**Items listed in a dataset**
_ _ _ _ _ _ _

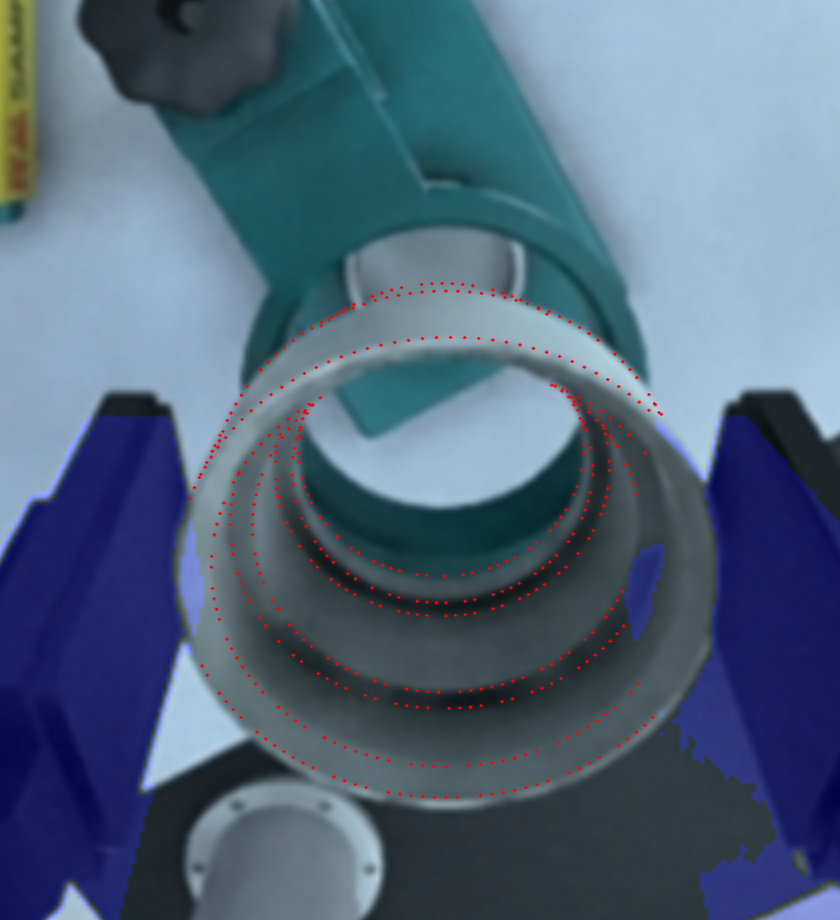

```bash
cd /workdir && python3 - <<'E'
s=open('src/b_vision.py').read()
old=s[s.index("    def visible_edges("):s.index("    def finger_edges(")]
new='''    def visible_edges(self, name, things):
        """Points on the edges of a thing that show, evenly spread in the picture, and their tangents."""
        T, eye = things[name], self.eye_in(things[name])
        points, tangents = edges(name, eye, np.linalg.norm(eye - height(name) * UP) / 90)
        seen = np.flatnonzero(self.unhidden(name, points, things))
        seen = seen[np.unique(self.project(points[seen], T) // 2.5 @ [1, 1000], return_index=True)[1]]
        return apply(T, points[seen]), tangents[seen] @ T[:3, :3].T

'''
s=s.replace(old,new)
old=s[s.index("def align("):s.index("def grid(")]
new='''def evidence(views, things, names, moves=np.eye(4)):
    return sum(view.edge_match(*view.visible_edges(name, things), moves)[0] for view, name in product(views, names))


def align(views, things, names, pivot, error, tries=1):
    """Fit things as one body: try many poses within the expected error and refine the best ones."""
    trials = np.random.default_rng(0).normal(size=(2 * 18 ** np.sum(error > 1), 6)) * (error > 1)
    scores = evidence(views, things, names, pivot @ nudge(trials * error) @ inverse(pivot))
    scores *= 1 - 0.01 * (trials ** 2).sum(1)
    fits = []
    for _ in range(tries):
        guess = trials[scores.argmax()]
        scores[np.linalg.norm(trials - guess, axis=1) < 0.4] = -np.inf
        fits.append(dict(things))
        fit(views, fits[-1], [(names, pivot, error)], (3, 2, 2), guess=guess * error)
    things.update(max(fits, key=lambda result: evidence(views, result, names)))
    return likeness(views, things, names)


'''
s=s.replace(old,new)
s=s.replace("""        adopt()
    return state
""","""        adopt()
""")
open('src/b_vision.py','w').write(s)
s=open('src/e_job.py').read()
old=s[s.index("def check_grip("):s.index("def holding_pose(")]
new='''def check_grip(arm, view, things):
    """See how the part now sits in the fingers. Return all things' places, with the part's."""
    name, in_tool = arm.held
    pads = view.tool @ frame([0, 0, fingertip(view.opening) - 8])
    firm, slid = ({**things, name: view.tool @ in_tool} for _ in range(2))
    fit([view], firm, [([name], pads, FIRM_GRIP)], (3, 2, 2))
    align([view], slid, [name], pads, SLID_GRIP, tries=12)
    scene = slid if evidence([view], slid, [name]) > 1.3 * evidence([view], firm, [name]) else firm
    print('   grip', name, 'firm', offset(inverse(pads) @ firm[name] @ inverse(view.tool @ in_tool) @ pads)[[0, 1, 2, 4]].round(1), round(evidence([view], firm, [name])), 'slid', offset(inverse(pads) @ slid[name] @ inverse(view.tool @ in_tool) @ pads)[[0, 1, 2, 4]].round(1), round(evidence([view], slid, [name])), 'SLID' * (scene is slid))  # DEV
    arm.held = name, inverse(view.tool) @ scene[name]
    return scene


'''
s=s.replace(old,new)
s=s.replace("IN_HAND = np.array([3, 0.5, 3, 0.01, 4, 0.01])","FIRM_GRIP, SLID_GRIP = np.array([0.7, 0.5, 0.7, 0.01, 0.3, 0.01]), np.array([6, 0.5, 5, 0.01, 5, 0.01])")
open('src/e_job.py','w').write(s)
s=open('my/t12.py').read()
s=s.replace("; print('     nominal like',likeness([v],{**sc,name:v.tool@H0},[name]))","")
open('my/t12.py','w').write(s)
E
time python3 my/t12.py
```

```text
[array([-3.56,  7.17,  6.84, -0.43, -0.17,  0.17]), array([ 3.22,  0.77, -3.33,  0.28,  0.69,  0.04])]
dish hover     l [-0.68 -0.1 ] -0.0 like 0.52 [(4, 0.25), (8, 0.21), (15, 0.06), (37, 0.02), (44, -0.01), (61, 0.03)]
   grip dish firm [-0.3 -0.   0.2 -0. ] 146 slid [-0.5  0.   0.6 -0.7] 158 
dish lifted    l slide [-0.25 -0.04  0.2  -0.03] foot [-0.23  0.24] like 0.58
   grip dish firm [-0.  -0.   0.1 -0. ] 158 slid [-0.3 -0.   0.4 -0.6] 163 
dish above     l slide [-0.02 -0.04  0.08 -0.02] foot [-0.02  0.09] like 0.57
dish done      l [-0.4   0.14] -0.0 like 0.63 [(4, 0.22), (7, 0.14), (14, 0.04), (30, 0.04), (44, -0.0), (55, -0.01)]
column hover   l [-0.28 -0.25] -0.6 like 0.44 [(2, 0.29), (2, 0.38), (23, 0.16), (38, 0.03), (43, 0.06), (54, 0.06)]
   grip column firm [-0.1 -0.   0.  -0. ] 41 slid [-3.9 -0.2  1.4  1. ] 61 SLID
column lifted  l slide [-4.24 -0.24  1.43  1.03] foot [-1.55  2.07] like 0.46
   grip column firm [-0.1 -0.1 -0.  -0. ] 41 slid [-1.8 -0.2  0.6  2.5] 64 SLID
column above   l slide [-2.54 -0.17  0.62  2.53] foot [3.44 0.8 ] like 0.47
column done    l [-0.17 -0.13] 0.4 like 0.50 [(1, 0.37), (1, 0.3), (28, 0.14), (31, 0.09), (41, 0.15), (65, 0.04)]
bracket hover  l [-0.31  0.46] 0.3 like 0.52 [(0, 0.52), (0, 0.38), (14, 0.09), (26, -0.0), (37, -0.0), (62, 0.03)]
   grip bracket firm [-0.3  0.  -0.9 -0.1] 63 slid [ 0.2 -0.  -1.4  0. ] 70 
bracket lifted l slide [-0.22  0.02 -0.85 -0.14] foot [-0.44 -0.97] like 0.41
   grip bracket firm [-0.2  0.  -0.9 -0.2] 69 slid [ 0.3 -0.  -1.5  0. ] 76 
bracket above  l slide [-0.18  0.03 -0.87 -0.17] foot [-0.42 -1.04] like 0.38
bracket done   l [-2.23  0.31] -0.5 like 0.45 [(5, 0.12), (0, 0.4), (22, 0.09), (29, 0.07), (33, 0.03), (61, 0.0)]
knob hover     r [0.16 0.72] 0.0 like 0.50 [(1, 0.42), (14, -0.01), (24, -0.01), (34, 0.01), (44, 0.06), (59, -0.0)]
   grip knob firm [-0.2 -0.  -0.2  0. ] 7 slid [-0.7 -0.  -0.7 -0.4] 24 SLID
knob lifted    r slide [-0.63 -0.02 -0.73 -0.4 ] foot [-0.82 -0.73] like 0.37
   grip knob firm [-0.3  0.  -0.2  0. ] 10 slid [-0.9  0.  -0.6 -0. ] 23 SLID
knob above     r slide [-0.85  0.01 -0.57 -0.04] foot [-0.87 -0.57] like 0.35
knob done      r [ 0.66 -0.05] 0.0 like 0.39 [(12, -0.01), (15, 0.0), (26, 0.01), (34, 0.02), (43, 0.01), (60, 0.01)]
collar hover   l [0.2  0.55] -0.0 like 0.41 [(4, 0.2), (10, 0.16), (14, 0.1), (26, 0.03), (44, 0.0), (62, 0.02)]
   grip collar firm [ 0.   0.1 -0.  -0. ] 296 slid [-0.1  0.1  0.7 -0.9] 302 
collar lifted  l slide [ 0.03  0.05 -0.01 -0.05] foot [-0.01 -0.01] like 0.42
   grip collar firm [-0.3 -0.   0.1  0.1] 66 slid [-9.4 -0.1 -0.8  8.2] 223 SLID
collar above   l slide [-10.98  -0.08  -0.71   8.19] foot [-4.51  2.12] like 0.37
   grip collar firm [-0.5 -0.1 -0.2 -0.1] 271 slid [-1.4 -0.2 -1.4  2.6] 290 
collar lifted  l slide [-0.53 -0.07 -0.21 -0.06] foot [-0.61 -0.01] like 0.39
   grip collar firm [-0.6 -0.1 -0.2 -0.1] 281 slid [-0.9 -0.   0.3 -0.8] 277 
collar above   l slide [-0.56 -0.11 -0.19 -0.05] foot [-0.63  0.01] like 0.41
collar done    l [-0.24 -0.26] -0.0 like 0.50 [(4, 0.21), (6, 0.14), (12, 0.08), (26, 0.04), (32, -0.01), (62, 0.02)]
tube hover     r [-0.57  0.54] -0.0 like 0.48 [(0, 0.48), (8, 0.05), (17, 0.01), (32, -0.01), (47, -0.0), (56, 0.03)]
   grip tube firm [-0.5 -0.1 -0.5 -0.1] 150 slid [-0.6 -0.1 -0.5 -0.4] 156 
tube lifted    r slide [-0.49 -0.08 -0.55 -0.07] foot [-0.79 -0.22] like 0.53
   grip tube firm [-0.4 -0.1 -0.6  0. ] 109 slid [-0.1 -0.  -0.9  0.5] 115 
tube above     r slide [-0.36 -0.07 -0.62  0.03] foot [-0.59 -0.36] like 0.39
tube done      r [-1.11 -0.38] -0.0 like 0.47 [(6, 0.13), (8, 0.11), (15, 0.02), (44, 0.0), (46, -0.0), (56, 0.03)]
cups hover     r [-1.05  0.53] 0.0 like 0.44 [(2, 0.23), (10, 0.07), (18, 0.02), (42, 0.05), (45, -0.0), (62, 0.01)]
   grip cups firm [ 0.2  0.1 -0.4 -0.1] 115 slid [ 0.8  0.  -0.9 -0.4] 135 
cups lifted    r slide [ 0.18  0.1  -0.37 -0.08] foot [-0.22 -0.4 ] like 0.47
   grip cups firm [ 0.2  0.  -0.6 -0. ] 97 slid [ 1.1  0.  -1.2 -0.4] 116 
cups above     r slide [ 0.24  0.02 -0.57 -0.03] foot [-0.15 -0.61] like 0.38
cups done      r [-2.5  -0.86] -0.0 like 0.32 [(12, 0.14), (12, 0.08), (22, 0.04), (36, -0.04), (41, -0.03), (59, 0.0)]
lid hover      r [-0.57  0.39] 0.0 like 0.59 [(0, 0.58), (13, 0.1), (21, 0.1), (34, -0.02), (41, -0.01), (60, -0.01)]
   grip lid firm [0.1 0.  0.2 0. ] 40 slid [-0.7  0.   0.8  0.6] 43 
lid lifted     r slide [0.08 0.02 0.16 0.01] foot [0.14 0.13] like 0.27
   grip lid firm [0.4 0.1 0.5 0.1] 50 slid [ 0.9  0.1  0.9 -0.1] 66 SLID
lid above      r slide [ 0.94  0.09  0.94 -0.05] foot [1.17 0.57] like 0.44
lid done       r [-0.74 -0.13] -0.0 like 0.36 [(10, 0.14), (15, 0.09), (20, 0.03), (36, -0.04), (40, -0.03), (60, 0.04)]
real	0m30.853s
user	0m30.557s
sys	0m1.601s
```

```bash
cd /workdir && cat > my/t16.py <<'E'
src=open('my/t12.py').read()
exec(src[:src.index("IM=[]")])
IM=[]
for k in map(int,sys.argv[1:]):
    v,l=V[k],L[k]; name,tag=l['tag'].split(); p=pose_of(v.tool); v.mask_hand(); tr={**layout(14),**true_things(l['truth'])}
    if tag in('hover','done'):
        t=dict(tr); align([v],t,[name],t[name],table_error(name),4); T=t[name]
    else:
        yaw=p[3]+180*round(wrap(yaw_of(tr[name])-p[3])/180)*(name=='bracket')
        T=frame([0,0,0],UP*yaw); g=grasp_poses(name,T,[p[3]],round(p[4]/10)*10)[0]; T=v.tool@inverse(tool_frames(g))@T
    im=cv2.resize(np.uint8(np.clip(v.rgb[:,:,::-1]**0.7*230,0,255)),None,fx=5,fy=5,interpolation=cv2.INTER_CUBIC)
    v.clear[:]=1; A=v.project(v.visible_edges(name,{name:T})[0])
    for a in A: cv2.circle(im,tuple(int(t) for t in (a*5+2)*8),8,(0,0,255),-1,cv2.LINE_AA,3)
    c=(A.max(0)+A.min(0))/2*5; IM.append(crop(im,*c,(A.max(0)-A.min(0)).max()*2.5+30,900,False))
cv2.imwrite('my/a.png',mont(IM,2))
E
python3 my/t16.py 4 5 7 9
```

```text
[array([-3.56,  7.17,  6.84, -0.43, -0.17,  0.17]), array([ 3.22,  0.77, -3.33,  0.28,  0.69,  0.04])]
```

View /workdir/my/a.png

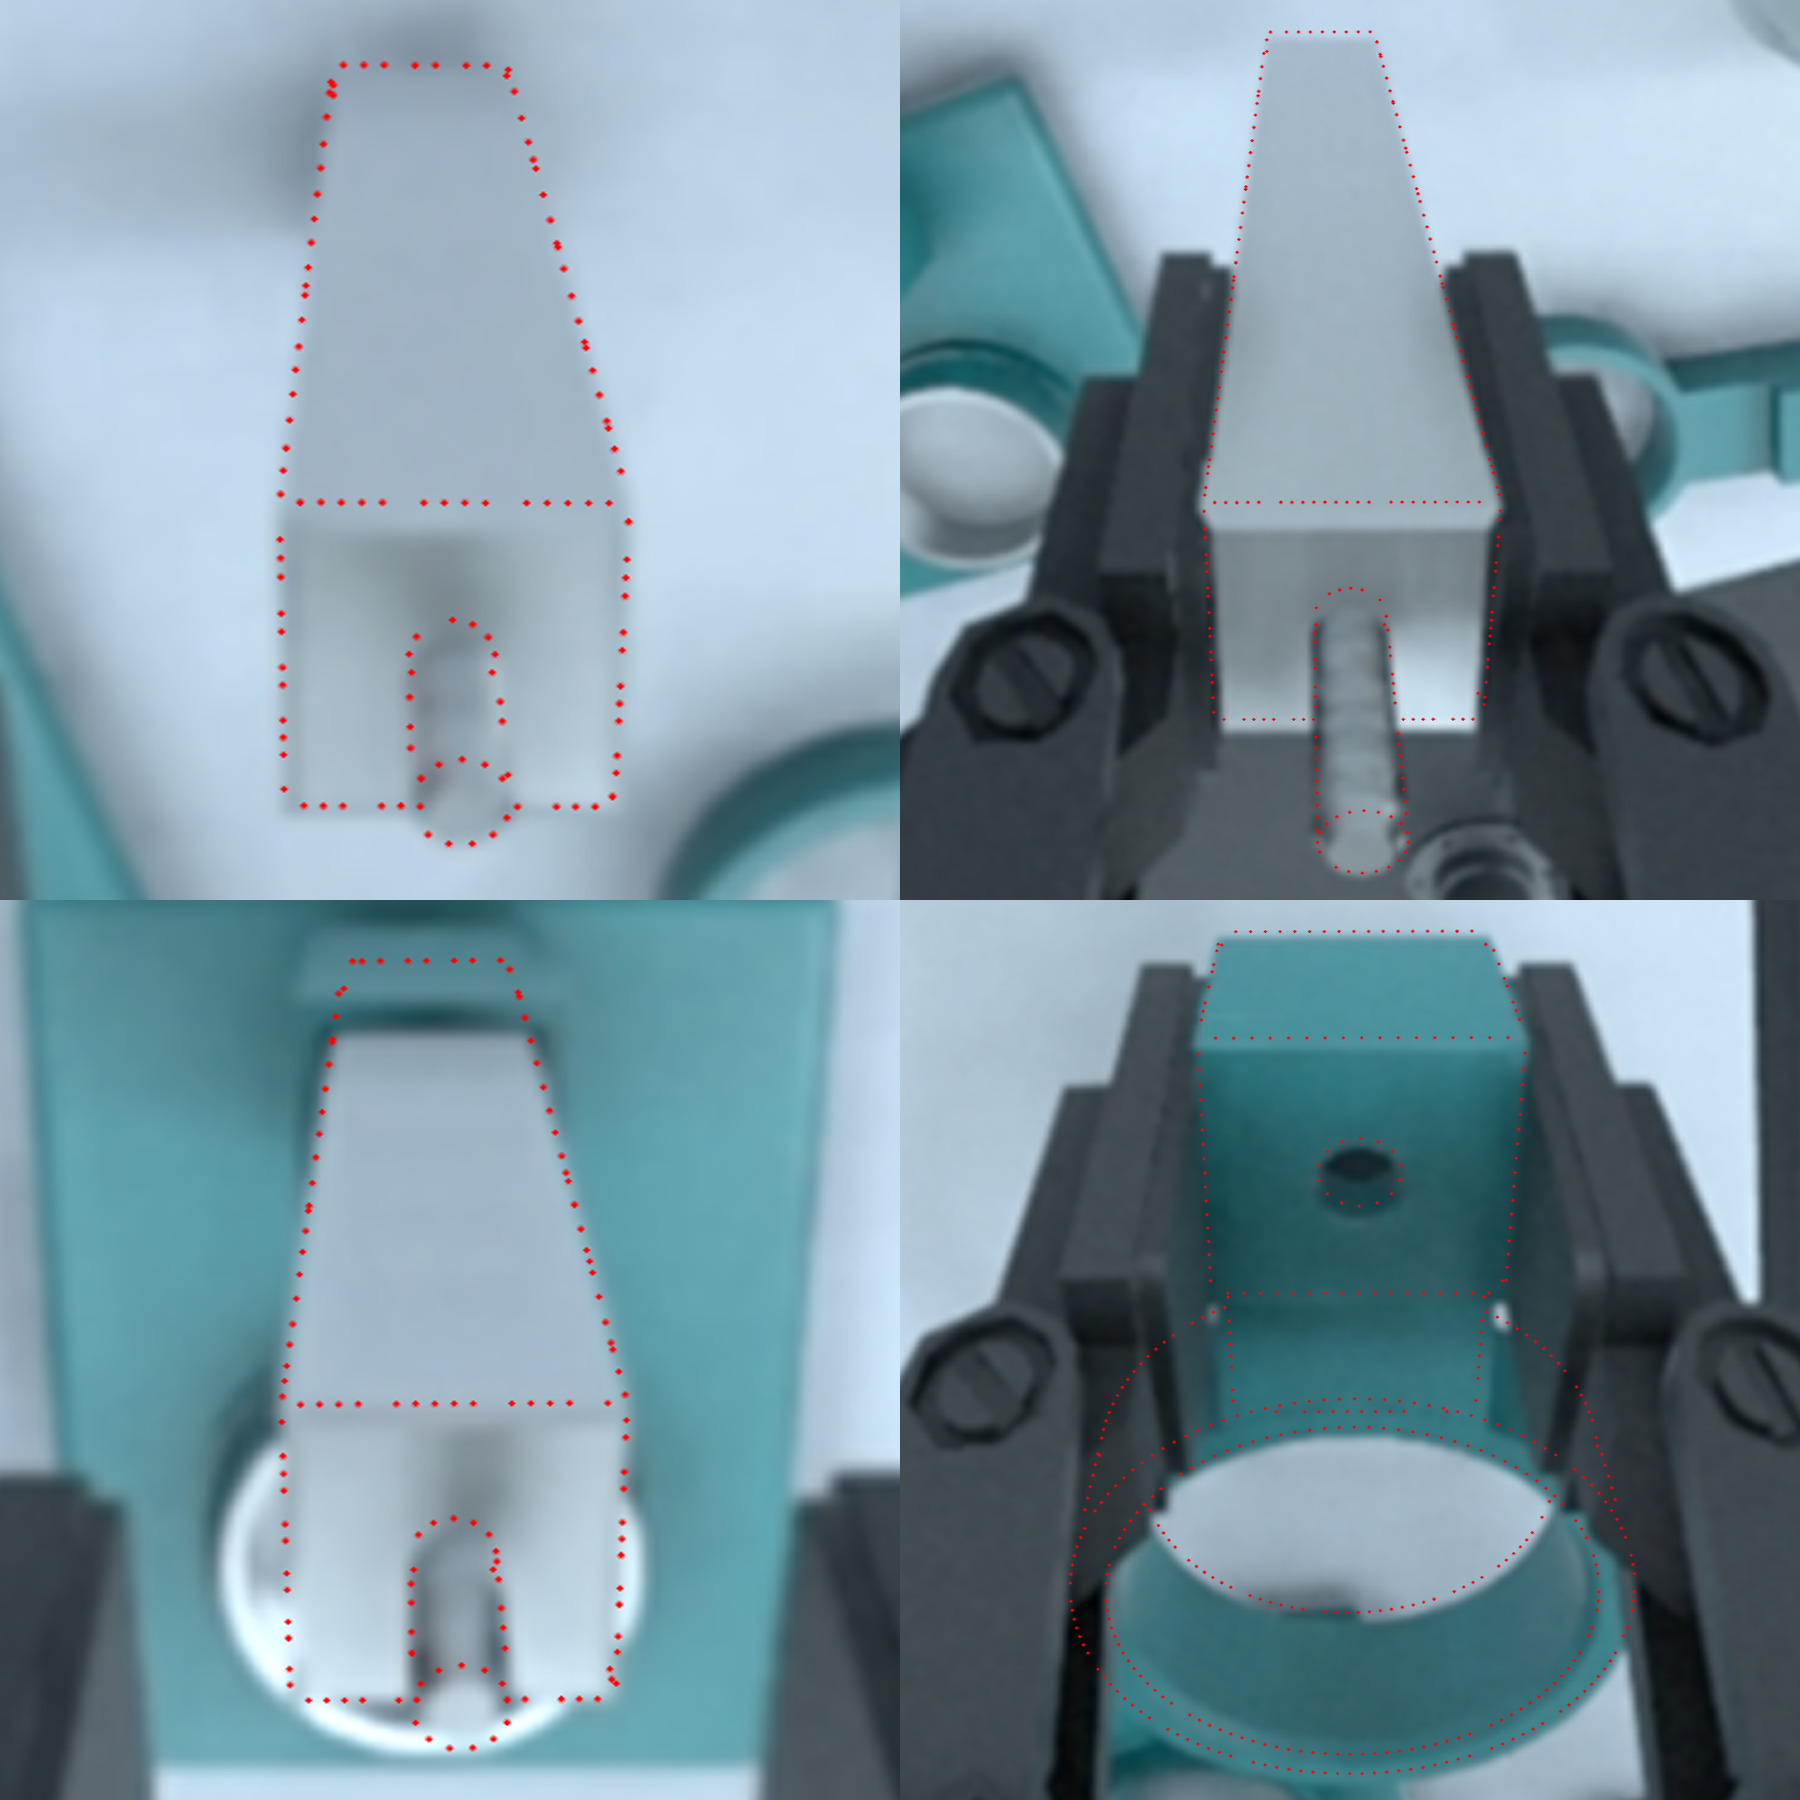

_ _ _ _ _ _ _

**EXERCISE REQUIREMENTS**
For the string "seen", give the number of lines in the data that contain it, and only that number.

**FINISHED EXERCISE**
3